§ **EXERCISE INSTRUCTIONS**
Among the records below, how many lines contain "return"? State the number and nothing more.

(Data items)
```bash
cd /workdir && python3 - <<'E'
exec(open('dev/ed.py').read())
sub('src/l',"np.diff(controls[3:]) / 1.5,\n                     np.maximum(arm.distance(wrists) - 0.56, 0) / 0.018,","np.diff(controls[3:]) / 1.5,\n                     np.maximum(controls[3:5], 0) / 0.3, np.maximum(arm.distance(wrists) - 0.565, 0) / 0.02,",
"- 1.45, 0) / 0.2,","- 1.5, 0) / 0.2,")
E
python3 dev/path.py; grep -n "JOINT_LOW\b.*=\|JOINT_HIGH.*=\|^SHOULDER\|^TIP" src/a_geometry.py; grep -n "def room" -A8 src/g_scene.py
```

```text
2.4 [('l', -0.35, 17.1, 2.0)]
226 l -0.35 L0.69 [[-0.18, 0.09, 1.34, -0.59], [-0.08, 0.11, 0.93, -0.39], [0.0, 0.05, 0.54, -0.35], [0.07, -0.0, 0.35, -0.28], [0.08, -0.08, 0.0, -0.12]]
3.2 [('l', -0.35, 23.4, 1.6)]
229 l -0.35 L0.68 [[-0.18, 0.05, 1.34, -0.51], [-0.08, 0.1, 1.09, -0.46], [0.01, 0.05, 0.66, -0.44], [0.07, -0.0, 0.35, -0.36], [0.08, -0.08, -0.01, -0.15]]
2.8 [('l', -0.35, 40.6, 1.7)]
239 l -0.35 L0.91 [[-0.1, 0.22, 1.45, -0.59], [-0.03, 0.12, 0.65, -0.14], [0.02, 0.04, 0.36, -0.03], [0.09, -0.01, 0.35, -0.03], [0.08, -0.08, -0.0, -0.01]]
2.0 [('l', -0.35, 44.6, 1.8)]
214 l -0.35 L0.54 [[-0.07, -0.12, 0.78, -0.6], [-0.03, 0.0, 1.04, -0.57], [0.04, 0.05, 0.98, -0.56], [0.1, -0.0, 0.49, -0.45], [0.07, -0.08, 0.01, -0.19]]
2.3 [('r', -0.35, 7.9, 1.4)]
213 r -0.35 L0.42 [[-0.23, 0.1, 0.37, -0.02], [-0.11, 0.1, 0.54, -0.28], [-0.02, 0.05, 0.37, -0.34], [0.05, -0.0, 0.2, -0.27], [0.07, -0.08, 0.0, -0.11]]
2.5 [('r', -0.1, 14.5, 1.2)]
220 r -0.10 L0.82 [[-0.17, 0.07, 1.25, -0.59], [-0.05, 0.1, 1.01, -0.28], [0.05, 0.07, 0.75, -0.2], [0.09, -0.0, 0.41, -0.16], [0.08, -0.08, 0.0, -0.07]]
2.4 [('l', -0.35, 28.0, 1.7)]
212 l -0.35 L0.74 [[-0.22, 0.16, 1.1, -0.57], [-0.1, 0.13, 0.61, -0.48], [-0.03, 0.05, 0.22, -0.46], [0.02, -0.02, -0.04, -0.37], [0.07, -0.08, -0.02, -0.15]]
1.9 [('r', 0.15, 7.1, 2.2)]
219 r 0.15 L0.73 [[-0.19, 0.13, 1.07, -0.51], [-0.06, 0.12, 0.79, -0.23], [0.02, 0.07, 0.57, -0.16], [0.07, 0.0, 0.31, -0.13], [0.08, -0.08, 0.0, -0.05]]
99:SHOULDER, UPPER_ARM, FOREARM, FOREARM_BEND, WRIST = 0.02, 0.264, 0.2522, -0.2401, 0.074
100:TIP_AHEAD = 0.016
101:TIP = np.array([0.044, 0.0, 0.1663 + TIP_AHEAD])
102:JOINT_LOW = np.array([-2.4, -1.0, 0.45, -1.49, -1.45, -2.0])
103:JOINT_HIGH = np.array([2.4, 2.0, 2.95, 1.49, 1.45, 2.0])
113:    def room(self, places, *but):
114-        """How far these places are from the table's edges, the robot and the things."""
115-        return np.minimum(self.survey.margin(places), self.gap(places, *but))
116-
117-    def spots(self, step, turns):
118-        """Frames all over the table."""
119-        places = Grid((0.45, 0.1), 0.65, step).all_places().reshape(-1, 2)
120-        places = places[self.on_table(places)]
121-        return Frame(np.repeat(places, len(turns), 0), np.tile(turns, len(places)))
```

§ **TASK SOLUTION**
2